Note from the editor: These next few days, we will be re-publishing note-worthy content from the Wisdump archive. This particular article was originally posted by Paul Scrivens on November 10th, 2006.
The Web 2.0 world seems to have a problem regarding traffic. It seems to be the measure of success for a website and because of this many sites either get unnoticed or their true value doesn’t really show. On the other hand you have sites the receive a large amount of traffic yet really do nothing for anyone so how does traffic play in these situations? Finally, there is no end-all solution for measuring traffic so anyone can throw out some numbers and who are we to call them out on it or not because it wouldn’t be too hard to find a program that makes those numbers look realistic.
Let’s explore a couple of scenarios.
1. You have a site that gets 10,000 uniques per day, yet you generate no revenue and almost no discussion. Does the site have the same value as the person doing 5,000 uniques per day and making $1500 a month along with having some great discussions?
2. 2 million uniques a month is nothing to sneeze at, but what if you breakdown what those 2 million uniques really mean? What if those uniques were distributed over 150 sites? When you first think about it, it still seems like a big number but look a little deeper.
- 2,000,000 / 150 = 13,333 uniques per month per site
- 13,333 / 30 = 444 uniques per day per site
Now how many sites do you know do at least 444 uniques per day? I was able to make the 2,000,000 into 444 through two simple calculations. That doesn’t mean the 2M isn’t an important number, but you have to be careful of how you use it.
3. One site does over 2 million pageviews a month. That is a ridiculously high number for a single site whether your ego wants to admit it or not. However, what if I were to tell you that over 1 million uniques visit the site every month as well, would you still be as impressed? Again, 1 million uniques is nothing to sneeze at, but you would hope that a site can do more than 2:1 ratio when it comes to PVs and uniques.
Now take into account another factor with example #3. There are plenty of sites that do more traffic, but do those sites pull in an average of $60,000 per month? Looking at that stat would you take a site that does 2M uniques and 5M PVs or the site above that does half that and pulls in the money?

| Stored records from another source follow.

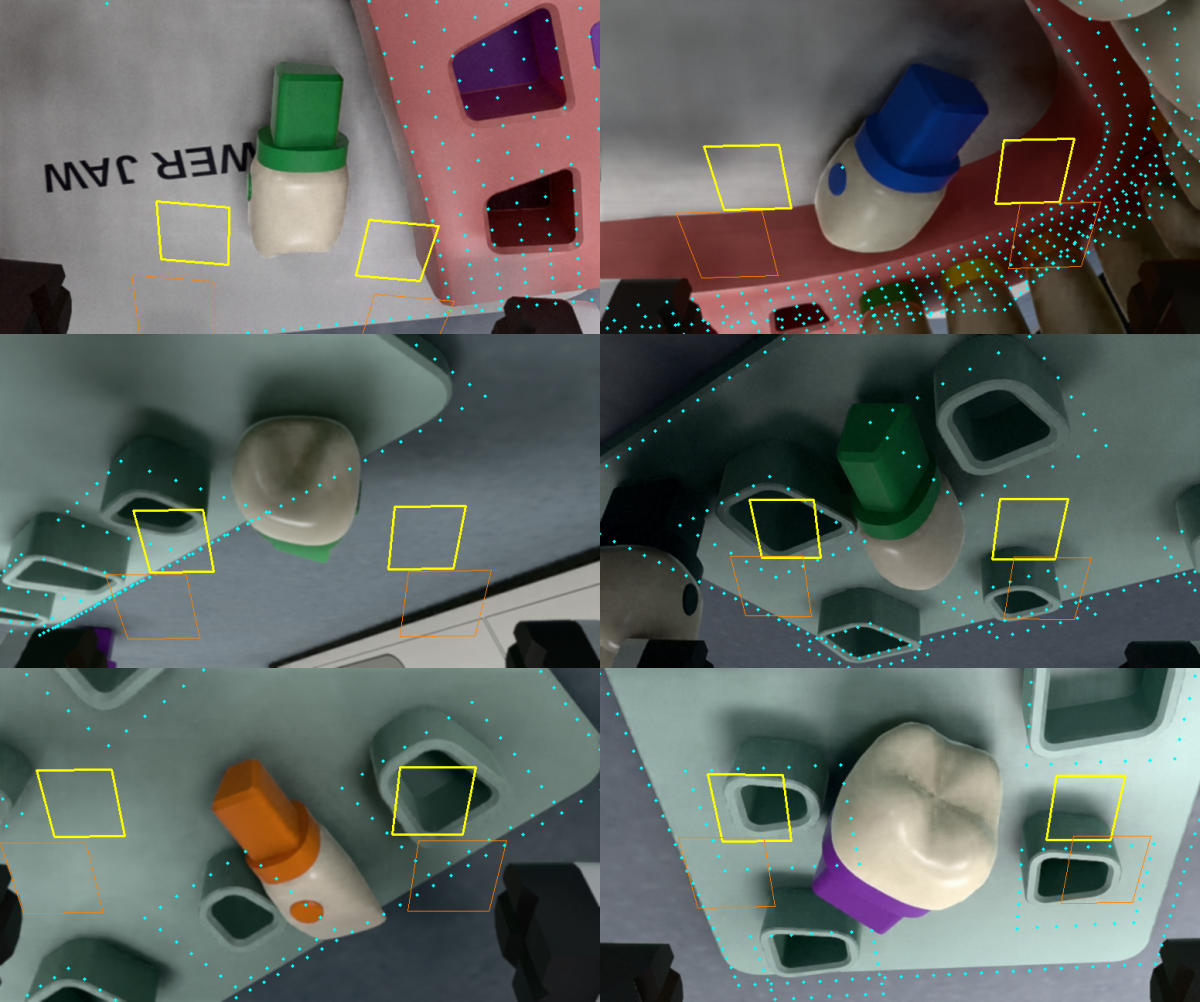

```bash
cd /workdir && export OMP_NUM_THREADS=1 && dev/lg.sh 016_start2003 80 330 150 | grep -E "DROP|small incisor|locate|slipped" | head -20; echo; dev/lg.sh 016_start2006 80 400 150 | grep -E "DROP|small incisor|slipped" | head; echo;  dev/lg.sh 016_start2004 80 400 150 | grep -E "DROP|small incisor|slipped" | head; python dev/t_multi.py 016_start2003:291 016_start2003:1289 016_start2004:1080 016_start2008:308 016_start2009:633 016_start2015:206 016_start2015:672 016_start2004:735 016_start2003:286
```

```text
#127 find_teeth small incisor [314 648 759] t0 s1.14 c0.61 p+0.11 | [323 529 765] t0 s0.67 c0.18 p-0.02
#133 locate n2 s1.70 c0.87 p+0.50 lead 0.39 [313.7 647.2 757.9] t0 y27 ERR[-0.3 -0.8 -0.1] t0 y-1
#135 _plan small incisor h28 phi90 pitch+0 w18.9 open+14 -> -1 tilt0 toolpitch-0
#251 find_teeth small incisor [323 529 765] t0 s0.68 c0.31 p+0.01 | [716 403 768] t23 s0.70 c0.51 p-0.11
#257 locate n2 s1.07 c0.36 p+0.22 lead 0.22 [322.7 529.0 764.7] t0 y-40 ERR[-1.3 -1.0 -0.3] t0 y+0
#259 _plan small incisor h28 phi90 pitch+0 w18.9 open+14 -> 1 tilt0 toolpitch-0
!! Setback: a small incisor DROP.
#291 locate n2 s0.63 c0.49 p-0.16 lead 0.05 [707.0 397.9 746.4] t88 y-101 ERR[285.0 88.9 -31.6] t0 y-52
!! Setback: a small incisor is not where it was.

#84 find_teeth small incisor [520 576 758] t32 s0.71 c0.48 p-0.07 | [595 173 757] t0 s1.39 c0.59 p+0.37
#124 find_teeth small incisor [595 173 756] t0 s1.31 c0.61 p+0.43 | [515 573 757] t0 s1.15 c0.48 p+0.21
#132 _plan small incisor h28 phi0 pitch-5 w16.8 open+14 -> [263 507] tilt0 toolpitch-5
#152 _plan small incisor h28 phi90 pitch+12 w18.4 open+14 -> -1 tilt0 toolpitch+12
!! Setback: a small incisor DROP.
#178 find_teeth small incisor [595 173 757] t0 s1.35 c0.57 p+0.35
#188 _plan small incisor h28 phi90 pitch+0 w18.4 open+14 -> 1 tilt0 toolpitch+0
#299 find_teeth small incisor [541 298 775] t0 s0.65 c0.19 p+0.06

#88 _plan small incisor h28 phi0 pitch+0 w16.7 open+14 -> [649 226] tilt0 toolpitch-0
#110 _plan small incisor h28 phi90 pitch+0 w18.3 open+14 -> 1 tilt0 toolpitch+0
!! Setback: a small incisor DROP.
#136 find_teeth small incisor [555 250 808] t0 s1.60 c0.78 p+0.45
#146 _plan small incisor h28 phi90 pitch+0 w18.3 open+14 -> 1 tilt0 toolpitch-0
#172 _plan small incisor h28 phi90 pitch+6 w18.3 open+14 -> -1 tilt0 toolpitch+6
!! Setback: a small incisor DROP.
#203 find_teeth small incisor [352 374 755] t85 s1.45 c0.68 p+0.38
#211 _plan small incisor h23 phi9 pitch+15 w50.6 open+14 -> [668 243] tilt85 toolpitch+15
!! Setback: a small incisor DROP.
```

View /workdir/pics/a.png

9rules isn’t known for throwing our members millions of visitors a month, but we are known for giving them quality traffic that sticks around and many times subscribes to their sites. You can get on Digg one day and jump up 20,000 pageviews and the next day its all back to normal again because the quality of the traffic is meaningless.
Traffic should be used as a metric to view how well your site is doing against your own expectations and how it can be improved. Throwing out random numbers doesn’t always mean they are worthwhile, yet we have put ourselves in an age where the size of your traffic is the only thing that counts (insert size isn’t everything joke). Traffic does have meaning, but don’t make it the theme of your site.